I am 48 year old mature,responsible and independent working lady. Married to the person whom i loved. 7 years of relationship before marriage and now 20 years of married relationship. My husband is very egoistic and irresponsible about our relationship but at the same time very helpful towards others. He lacks emotional intelligence between us. He lacks to understand my feeling which was never his priority. Due to this attitude after 6 years of marriage i got involved with one of my office colleagues wherein i use to consider him as a big supporter who is beside me whenever i feel depressed or want to express. Since my husband did had such understanding of spending quality time with me. However i was caught by my husband after few month since he had recorded few of my conversation. That chapter got closed as i sincerely apologize by husband and made him understand why was i in to that situation, which he also realized and accepted his mistake. We started a fresh journey as husband and wife. After 13 years post 2009, my husband was cheating on me which i discovered with the help of one agency.

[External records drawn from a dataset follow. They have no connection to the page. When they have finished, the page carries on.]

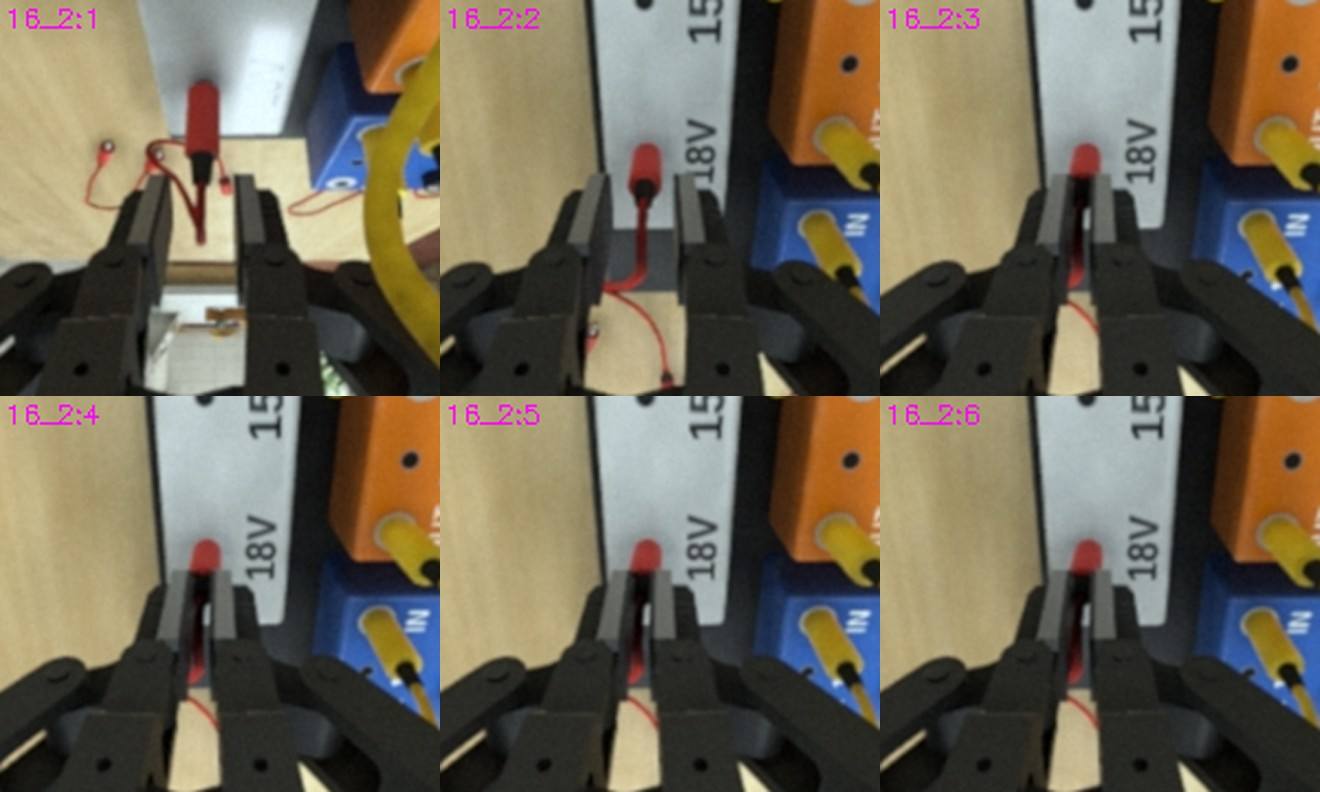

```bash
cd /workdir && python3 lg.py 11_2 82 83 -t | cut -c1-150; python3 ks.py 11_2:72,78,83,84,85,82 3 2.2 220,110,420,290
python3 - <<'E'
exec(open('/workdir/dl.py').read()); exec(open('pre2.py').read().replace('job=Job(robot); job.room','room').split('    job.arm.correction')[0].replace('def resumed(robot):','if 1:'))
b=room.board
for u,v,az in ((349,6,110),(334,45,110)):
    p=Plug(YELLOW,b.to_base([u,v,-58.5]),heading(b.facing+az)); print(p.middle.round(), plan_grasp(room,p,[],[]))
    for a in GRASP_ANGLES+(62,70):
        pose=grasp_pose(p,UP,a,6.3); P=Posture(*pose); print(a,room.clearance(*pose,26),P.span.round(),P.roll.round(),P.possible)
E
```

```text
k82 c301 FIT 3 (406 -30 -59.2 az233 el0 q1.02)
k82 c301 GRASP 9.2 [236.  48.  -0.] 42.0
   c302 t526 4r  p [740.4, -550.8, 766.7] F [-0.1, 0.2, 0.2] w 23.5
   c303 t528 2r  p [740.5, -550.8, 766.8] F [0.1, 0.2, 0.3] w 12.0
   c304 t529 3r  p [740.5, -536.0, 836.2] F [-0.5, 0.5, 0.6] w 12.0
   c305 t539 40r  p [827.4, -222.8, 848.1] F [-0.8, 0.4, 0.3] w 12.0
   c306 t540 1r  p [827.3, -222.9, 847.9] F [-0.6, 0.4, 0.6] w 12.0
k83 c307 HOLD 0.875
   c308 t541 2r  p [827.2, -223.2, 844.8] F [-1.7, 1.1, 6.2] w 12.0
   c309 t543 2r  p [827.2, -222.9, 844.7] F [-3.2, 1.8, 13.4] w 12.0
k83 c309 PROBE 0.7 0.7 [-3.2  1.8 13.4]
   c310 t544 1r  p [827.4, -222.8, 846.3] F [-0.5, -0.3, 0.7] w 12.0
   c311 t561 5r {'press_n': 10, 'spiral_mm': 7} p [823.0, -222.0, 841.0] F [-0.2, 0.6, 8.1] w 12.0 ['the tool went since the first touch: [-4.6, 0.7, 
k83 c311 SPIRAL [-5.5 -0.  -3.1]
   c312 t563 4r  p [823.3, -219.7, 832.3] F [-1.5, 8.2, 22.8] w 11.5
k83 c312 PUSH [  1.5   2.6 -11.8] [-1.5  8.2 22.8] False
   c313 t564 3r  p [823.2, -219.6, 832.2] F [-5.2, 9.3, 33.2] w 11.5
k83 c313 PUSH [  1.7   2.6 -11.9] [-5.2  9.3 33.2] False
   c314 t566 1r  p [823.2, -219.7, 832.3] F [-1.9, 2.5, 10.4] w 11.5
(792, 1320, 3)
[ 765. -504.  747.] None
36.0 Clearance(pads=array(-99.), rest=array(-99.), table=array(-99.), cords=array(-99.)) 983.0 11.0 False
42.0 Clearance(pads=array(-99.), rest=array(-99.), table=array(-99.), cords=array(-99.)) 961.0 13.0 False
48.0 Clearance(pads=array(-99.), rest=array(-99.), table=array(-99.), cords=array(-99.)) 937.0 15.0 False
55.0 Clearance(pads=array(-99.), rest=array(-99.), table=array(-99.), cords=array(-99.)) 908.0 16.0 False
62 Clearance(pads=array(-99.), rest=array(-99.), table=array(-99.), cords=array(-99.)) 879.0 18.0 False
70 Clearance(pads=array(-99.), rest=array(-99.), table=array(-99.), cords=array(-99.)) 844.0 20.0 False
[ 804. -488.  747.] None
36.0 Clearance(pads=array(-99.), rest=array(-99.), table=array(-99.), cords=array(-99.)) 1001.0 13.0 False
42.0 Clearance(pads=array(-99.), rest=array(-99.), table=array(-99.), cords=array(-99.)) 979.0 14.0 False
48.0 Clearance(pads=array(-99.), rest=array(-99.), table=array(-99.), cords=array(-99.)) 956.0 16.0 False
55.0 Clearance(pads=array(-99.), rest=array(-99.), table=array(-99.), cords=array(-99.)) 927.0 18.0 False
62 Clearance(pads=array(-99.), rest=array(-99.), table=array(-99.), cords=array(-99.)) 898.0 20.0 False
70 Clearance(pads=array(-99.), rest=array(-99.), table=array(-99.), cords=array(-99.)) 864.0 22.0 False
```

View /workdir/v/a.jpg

He was going around with one married lady. Luckily i cud figure this out in time with proofs and informed that ladies husband also. Post this revelation my husband has changed. He was not feeling guilty at all of what he did as he had lot of plans of leaving me and my 2 kids. He wanted to get separate and stay with his parents only, he was not interested in our family anymore and did not wanted to take any responsibility of our 2 kids, he started playing victim card that when my wife had an affair i did not revealed to anyone,then why is that she has revealed. Its now more than 6 months he is still not back on track, neither he feels guilty nor talk with me. Manipulate the conversation and his action every time. Not able to understand his behavior and this behavior is affecting my daily life. He doesn't update where.does he go, what is he doing. He is jobless since last 7 years. Hence i am only the earning member staying with i laws and kids. Day by day my patience are getting over. Please advise should i get separated from him and stay.with my kids only. Pls suggest

Ans: Dear Anonymous,
Well, it's classic behavior when there is no emotional bond within a marriage; seeking that outside of marriage...Now, with both of you having stepped out of it, it's going to take not just your efforts to put things together BUT a discussion on whether you two want this marriage to work. If YES, then work at it...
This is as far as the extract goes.